Jõao de Sagres gasped and felt sweat streaming from every pore of his body as they struggled through dense jungle foliage. Fronds slapped at his face. Birds cawed and shrilled overhead. The ground was spongy, squelching underfoot. His expensive silk suit was drenched in seconds, stained and ruined. He dared not even to glance at his muddy shoes. Yet the man Stoner seemed perfectly at ease in this dripping, raucous, sweltering tropical forest. Hardly a gleam of perspiration showed in his intense, dark-bearded face.
"Where are we?" de Sagres asked in a whisper.

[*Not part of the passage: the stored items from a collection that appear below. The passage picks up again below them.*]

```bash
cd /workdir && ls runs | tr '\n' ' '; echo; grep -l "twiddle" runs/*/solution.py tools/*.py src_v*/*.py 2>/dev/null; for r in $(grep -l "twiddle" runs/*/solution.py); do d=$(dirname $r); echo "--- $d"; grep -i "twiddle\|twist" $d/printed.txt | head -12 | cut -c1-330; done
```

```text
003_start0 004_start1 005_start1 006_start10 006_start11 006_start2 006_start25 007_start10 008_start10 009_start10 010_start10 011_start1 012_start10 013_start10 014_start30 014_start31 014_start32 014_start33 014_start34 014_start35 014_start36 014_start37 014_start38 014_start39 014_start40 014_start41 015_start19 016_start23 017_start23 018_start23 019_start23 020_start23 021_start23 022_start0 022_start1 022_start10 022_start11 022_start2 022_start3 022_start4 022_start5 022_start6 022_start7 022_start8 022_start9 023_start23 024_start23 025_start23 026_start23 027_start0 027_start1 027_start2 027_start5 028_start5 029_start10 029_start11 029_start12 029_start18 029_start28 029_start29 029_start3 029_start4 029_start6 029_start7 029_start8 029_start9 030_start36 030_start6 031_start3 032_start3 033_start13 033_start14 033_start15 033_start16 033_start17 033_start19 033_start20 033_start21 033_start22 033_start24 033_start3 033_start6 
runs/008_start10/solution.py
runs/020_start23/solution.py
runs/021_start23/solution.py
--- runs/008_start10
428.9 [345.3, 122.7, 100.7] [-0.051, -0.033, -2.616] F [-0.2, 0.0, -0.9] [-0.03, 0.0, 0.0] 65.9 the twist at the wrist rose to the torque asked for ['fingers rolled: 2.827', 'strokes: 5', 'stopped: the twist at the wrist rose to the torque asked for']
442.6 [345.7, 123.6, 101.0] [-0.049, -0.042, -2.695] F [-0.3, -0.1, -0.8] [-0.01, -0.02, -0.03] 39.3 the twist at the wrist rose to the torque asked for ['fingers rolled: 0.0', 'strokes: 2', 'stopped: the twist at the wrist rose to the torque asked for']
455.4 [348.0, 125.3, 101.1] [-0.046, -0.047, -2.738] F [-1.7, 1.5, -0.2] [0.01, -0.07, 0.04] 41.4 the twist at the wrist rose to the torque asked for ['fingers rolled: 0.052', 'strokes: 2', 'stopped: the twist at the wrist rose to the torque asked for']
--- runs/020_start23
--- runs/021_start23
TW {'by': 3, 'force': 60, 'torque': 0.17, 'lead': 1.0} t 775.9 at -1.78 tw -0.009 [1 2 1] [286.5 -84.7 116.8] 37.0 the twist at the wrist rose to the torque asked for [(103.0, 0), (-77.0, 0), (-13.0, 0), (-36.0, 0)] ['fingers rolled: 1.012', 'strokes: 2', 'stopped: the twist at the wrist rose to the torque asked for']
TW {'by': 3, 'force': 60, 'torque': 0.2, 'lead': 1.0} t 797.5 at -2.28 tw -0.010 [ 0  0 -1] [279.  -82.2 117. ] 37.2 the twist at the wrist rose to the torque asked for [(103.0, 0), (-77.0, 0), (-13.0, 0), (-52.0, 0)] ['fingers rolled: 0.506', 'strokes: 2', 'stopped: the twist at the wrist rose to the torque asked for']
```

"Almost there," said Stoner.
"How did ..."
Stoner silenced him with an upraised hand. On a branch high above, a long-tailed monkey stared solemnly at them, then disappeared among the leaves in a blur of motion.
"Get down," Stoner hissed.
Dazedly, de Sagres did as commanded and dropped to his knees in the bushes. The grass was alive with insects. De Sagres saw ants the size of his thumbs crawling busily across the leaves a few centimeters in front of his face. He shuddered and began to itch all over.
"I don't understand ..."
"Shh!"
He wanted to get up and run away, but to where? What was he doing in this strange dank oven of a jungle? How did this man Stoner bring him here? We should be in my office, speaking politely to each other over a civilized drink, with the air conditioning and ice cubes at hand, with my aides and servants and security guards protecting me.
Yet he was kneeling in the mud of a tropical forest, bedraggled and sticky with sweat, certain that poisonous insects were devouring his flesh, trembling with fear. And totally unable to get away. It was as if he were chained to Stoner, shackled to the man like a prisoner.
Stoner was peering intently through the dense foliage. De Sagres studied the big man carefully. A fierce, uncompromising face, like an Old Testament patriarch. Patrician nose, strong cheekbones, a full dark beard that now showed drops of sweat in it, dark hair trimmed neatly. Powerful body, tall and lean and flat- bellied as an athlete's beneath the simple khaki jacket and whipcord slacks that he wore.
It was Stoner's eyes that unsettled de Sagres. They were gray, as gray as a distant thundercloud or the tossing stormy sea. Yet his eyes did not look troubled at all. Rather, they were as serene as any saint's, and terribly, terribly deep; there were depths in them that seemed infinite. When de Sagres had first looked at Stoner he had been startled by those strangely fathomless eyes; it was like the first time he had peered into a telescope and seen the universe of stars beyond counting.
For all his broad-shouldered build and fierce appearance, it was Stoner's compelling gray eyes that held de Sagres in an unbreakable grip of steel. The eyes of a madman. Or a mystic. They had fastened onto de Sagres's soul and they would not release him. De Sagres had received no hint, when he had welcomed Stoner to his private office in the capitol, that he would end up in this rotting infested jungle. Stoner had led and he had followed, as helpless as a lamb.
The forest went suddenly silent.
Stoner turned toward him. "Look. They're coming."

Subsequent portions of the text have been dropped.